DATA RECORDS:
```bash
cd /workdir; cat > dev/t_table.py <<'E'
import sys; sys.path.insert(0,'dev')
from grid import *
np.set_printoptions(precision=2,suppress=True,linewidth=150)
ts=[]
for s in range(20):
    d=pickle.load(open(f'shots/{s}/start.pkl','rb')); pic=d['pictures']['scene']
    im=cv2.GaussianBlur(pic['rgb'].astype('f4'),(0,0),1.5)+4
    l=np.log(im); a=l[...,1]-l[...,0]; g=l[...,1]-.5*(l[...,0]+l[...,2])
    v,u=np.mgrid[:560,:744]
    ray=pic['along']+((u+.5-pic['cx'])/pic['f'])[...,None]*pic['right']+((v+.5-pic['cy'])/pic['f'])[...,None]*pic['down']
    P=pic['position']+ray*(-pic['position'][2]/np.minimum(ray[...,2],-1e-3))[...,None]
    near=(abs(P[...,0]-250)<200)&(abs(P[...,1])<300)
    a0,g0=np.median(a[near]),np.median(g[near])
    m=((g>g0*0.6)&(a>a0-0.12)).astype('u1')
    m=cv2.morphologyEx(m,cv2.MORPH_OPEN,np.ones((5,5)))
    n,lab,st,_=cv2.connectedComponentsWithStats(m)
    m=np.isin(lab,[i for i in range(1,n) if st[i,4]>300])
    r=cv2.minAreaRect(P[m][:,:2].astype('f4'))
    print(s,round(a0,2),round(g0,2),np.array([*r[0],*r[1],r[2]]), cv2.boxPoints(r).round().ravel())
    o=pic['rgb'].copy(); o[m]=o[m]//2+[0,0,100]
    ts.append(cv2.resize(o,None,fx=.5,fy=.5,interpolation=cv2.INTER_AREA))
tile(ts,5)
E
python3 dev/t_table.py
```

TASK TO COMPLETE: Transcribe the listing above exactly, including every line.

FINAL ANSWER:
```bash
cd /workdir; cat > dev/t_table.py <<'E'
import sys; sys.path.insert(0,'dev')
from grid import *
np.set_printoptions(precision=2,suppress=True,linewidth=150)
ts=[]
for s in range(20):
    d=pickle.load(open(f'shots/{s}/start.pkl','rb')); pic=d['pictures']['scene']
    im=cv2.GaussianBlur(pic['rgb'].astype('f4'),(0,0),1.5)+4
    l=np.log(im); a=l[...,1]-l[...,0]; g=l[...,1]-.5*(l[...,0]+l[...,2])
    v,u=np.mgrid[:560,:744]
    ray=pic['along']+((u+.5-pic['cx'])/pic['f'])[...,None]*pic['right']+((v+.5-pic['cy'])/pic['f'])[...,None]*pic['down']
    P=pic['position']+ray*(-pic['position'][2]/np.minimum(ray[...,2],-1e-3))[...,None]
    near=(abs(P[...,0]-250)<200)&(abs(P[...,1])<300)
    a0,g0=np.median(a[near]),np.median(g[near])
    m=((g>g0*0.6)&(a>a0-0.12)).astype('u1')
    m=cv2.morphologyEx(m,cv2.MORPH_OPEN,np.ones((5,5)))
    n,lab,st,_=cv2.connectedComponentsWithStats(m)
    m=np.isin(lab,[i for i in range(1,n) if st[i,4]>300])
    r=cv2.minAreaRect(P[m][:,:2].astype('f4'))
    print(s,round(a0,2),round(g0,2),np.array([*r[0],*r[1],r[2]]), cv2.boxPoints(r).round().ravel())
    o=pic['rgb'].copy(); o[m]=o[m]//2+[0,0,100]
    ts.append(cv2.resize(o,None,fx=.5,fy=.5,interpolation=cv2.INTER_AREA))
tile(ts,5)
E
python3 dev/t_table.py
```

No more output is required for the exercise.